Modeling decades of muscle atrophy in weeks with new transgenic zebrafish

As people age, muscles naturally lose mass and strength, a condition known as sarcopenia. The decline can make everyday activities harder and increases the risk of falls, disability, and early death. At the moment, the best defense is regular exercise throughout our lives, as effective treatments to slow or prevent muscle atrophy are limited. Progress has been slowed in part because in most vertebrates, aging unfolds over many years, making it difficult for biomedical researchers to study quickly in the laboratory.

Now, MDI Biological Laboratory Associate Professor Romain Madelaine, Ph.D., and his research team in the Kathryn W. Davis Center for Regenerative Biology and Aging have established a new comparative model that dramatically speeds up the process of muscle loss in the zebrafish. Small, transparent, and easily managed for research, the zebrafish relies on many of the same genes and molecular pathways that drive human muscle growth, degeneration, and repair. The paper is published in the journal PLOS Genetics.

By accelerating the muscle-aging process in an animal whose musculoskeletal systems mimic humans’ in many respects, the international team has created a powerful new platform for research on sarcopenia and the search for therapeutic interventions.

The researchers could switch on the expression of a single gene in the fish, Atrogin-1, that in humans and other mammals is known to play a significant role in muscle atrophy. They dubbed the animal the “atrofish.”
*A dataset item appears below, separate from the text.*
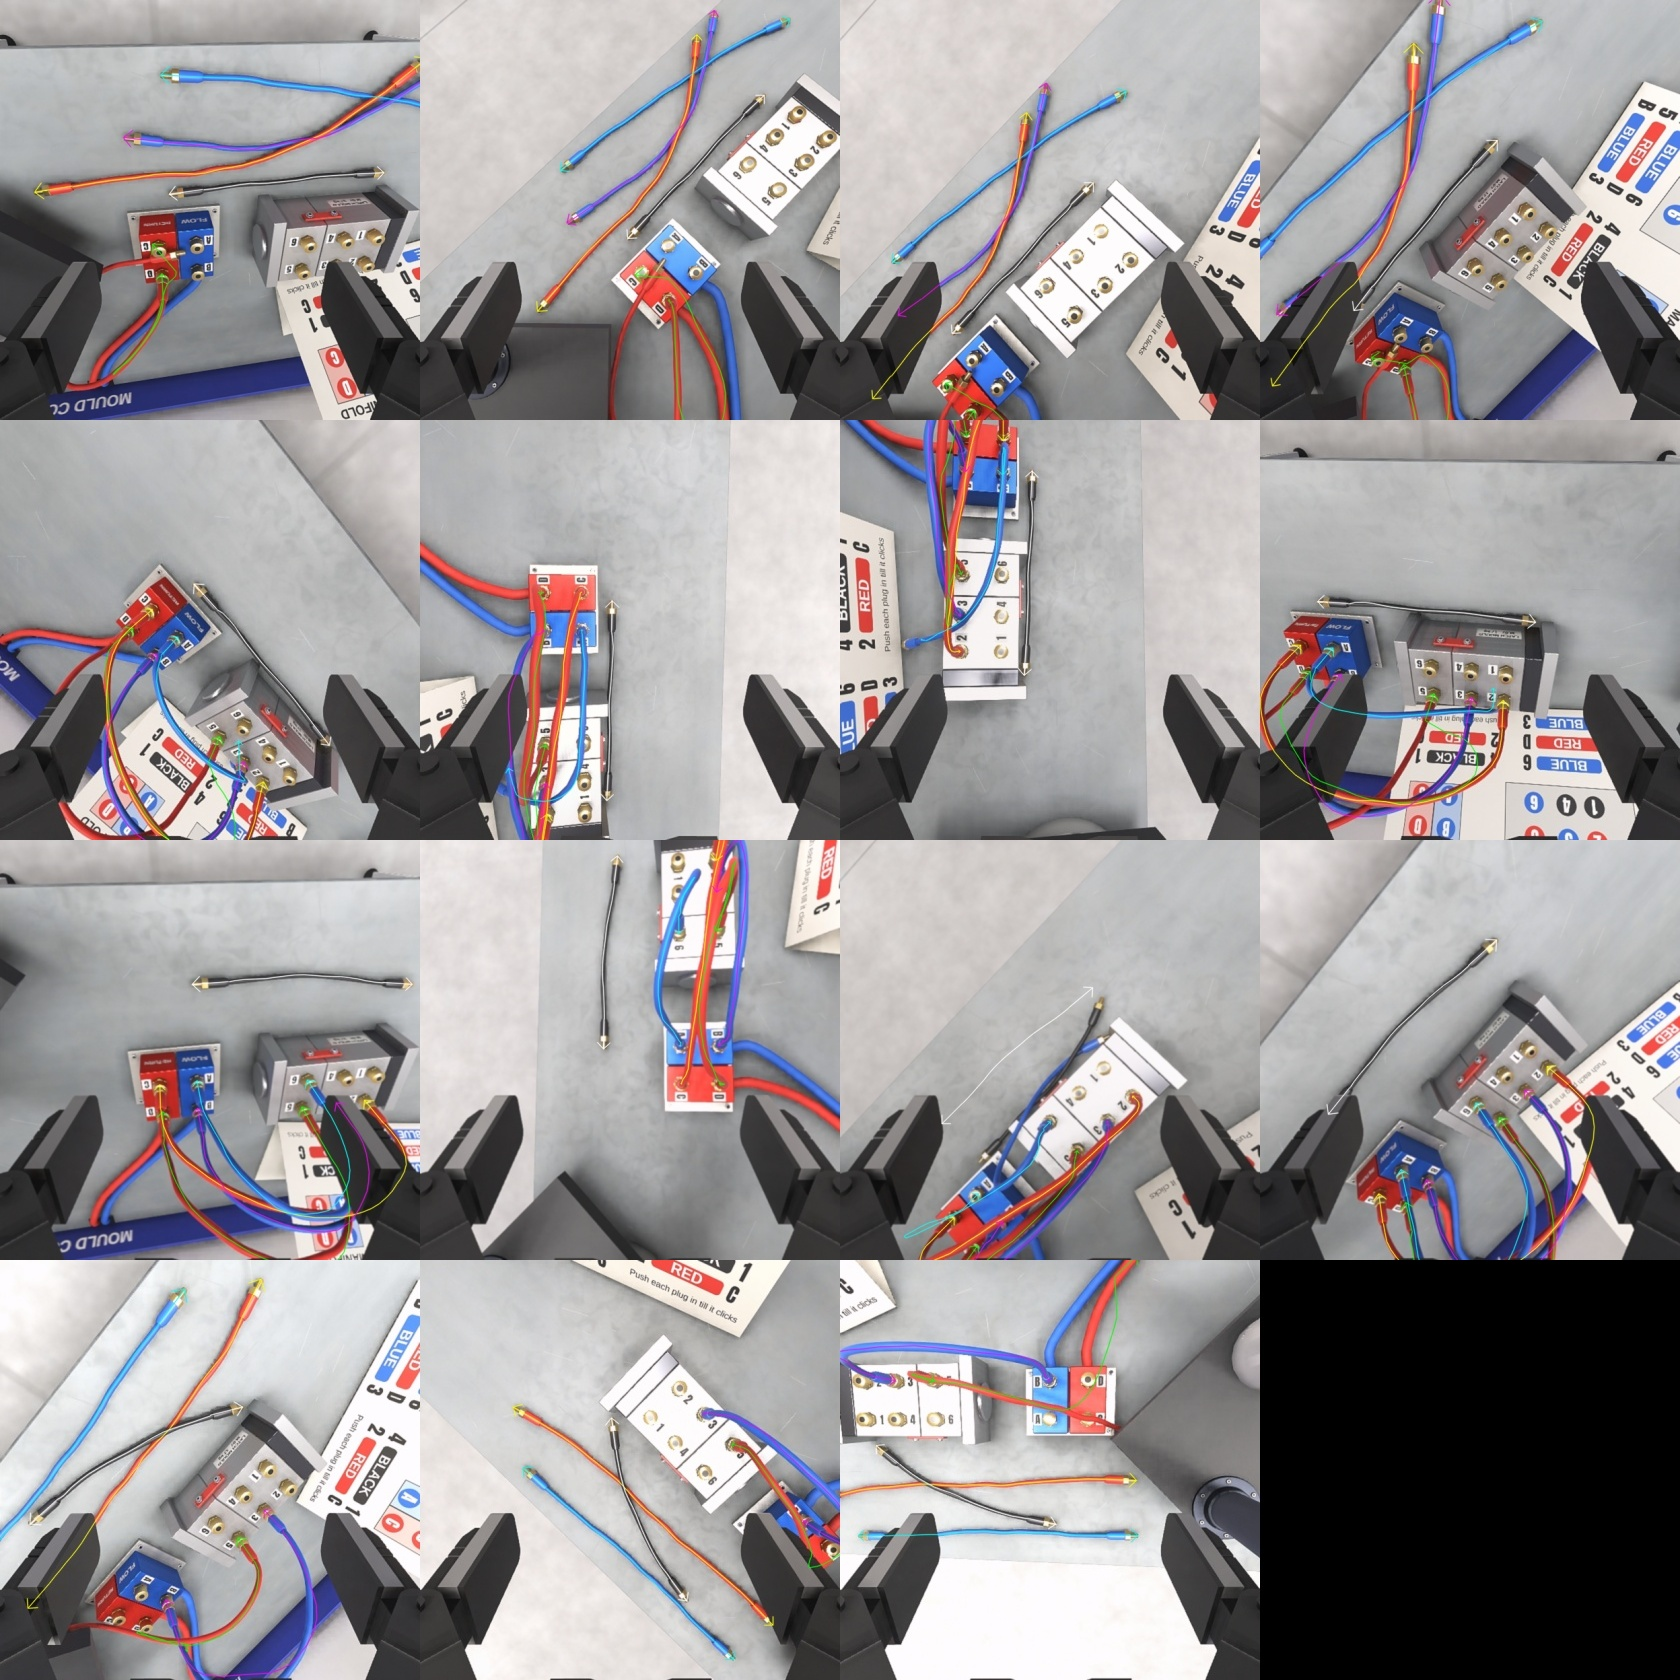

When Atrogin-1 is activated in skeletal muscle, the fish rapidly develops key features seen in aging humans: thinning muscle fibers, loss of strength, and reduced movement. Processes that normally take years in humans—and years even in naturally aging fish—can now be studied in days to weeks.

“Studies of aging mechanisms have been historically slow because of the unavoidable amount of time required for natural biological aging in animal models,” Madelaine says. “Our work shows that we can rapidly model key molecular and cellular processes associated with muscle aging in zebrafish, paving the way for faster discovery and testing of drugs to slow or potentially prevent sarcopenia.”

What fails inside aging muscle

Using live imaging to follow individual muscle cells, the researchers identified one of the earliest failures in aging muscle: the loss of myosin light chains (proteins that are essential for muscle contraction). These proteins disappeared before fibers fully degenerated, pointing to an early structural vulnerability that could be targeted to preserve muscle function. At the same time, aging muscle tissue in atrofish shows other molecular signs linked to human aging: protein breakdown, increased stress signaling, and changes in the mesh of tissue that holds muscle cells in position.

A surprising link to nerve degeneration

One of the most unexpected findings was that muscle loss did not stay strictly confined to muscle cells. As muscle fibers degenerated, the number of connections between the muscles and nerve cells that communicate with the brain—called neuromuscular junctions—were reduced. Even more striking, some related nerve cells within the spinal cord began to disappear.

This ran counter to traditional thinking, which has treated declining muscles only as passive victims of failing nerves, rather than active players that can influence whether nerve cells stay healthy, degrade, or disappear. The findings suggest degenerating muscle may at times actively drive nerve loss, creating a damaging feedback loop of aging.

A fast new model for aging studies and drug development

By recapitulating fundamental drivers of sarcopenia in such a short time frame, the atrofish provides a fast, cost-effective way to study muscle aging in a living vertebrate. It allows researchers to:

• identify early molecular events that trigger muscle weakness;
• explore how muscle health affects the nervous system; and
• rapidly test drugs or interventions aimed at preserving muscle and nerve function.

And by compressing decades of biological aging into a much tighter window, the atrofish opens new possibilities for discovering treatments that could help people stay stronger and more mobile as they grow older.

Madelaine noted that he and the article’s first author, doctoral candidate Romain Menard, were joined by 16 colleagues at MDI Bio Lab and the University of Toulouse who contributed their time and expertise to the research.

“This work has been possible thanks to amazing collaborators both internally at MDI Bio Lab and internationally,” Madelaine said. “Today more than ever, this is a beautiful reminder that the advancement of science cannot be realized in isolation, but emerges from the collective effort, curiosity, and engagement of a global scientific community.”